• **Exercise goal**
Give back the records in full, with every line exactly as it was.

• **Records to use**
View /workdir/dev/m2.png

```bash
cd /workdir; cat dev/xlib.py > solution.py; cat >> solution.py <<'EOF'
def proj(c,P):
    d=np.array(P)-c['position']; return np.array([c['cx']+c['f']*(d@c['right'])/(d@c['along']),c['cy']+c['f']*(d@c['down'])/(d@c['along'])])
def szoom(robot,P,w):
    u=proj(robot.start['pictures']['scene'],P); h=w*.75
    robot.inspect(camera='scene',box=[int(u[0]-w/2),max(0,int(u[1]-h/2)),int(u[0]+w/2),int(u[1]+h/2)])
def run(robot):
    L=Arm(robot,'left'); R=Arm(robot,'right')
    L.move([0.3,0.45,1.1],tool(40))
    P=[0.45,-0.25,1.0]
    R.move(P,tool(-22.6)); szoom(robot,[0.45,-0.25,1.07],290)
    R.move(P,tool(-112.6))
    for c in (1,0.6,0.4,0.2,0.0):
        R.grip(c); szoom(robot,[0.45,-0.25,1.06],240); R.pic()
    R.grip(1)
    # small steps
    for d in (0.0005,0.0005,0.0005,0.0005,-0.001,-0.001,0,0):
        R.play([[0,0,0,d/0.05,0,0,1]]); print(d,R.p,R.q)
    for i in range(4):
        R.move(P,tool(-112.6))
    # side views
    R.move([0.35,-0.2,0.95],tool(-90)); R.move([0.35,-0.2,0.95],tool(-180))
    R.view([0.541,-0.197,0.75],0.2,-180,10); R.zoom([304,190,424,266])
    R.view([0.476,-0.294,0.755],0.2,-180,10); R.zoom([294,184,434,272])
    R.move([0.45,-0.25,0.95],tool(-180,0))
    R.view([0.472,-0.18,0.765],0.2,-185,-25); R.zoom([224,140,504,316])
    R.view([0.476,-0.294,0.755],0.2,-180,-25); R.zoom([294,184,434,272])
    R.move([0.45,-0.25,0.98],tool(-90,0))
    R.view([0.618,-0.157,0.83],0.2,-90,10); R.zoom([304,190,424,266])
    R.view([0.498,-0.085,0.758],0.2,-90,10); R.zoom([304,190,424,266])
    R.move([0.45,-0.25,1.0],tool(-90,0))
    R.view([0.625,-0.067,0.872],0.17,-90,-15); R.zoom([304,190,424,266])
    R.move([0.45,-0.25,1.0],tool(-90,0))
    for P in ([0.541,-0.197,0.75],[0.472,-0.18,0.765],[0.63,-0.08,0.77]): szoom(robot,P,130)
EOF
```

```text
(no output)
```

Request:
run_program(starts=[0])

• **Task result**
View /workdir/dev/m2.png

```bash
cd /workdir; cat dev/xlib.py > solution.py; cat >> solution.py <<'EOF'
def proj(c,P):
    d=np.array(P)-c['position']; return np.array([c['cx']+c['f']*(d@c['right'])/(d@c['along']),c['cy']+c['f']*(d@c['down'])/(d@c['along'])])
def szoom(robot,P,w):
    u=proj(robot.start['pictures']['scene'],P); h=w*.75
    robot.inspect(camera='scene',box=[int(u[0]-w/2),max(0,int(u[1]-h/2)),int(u[0]+w/2),int(u[1]+h/2)])
def run(robot):
    L=Arm(robot,'left'); R=Arm(robot,'right')
    L.move([0.3,0.45,1.1],tool(40))
    P=[0.45,-0.25,1.0]
    R.move(P,tool(-22.6)); szoom(robot,[0.45,-0.25,1.07],290)
    R.move(P,tool(-112.6))
    for c in (1,0.6,0.4,0.2,0.0):
        R.grip(c); szoom(robot,[0.45,-0.25,1.06],240); R.pic()
    R.grip(1)
    # small steps
    for d in (0.0005,0.0005,0.0005,0.0005,-0.001,-0.001,0,0):
        R.play([[0,0,0,d/0.05,0,0,1]]); print(d,R.p,R.q)
    for i in range(4):
        R.move(P,tool(-112.6))
    # side views
    R.move([0.35,-0.2,0.95],tool(-90)); R.move([0.35,-0.2,0.95],tool(-180))
    R.view([0.541,-0.197,0.75],0.2,-180,10); R.zoom([304,190,424,266])
    R.view([0.476,-0.294,0.755],0.2,-180,10); R.zoom([294,184,434,272])
    R.move([0.45,-0.25,0.95],tool(-180,0))
    R.view([0.472,-0.18,0.765],0.2,-185,-25); R.zoom([224,140,504,316])
    R.view([0.476,-0.294,0.755],0.2,-180,-25); R.zoom([294,184,434,272])
    R.move([0.45,-0.25,0.98],tool(-90,0))
    R.view([0.618,-0.157,0.83],0.2,-90,10); R.zoom([304,190,424,266])
    R.view([0.498,-0.085,0.758],0.2,-90,10); R.zoom([304,190,424,266])
    R.move([0.45,-0.25,1.0],tool(-90,0))
    R.view([0.625,-0.067,0.872],0.17,-90,-15); R.zoom([304,190,424,266])
    R.move([0.45,-0.25,1.0],tool(-90,0))
    for P in ([0.541,-0.197,0.75],[0.472,-0.18,0.765],[0.63,-0.08,0.77]): szoom(robot,P,130)
EOF
```

```text
(no output)
```

Request:
run_program(starts=[0])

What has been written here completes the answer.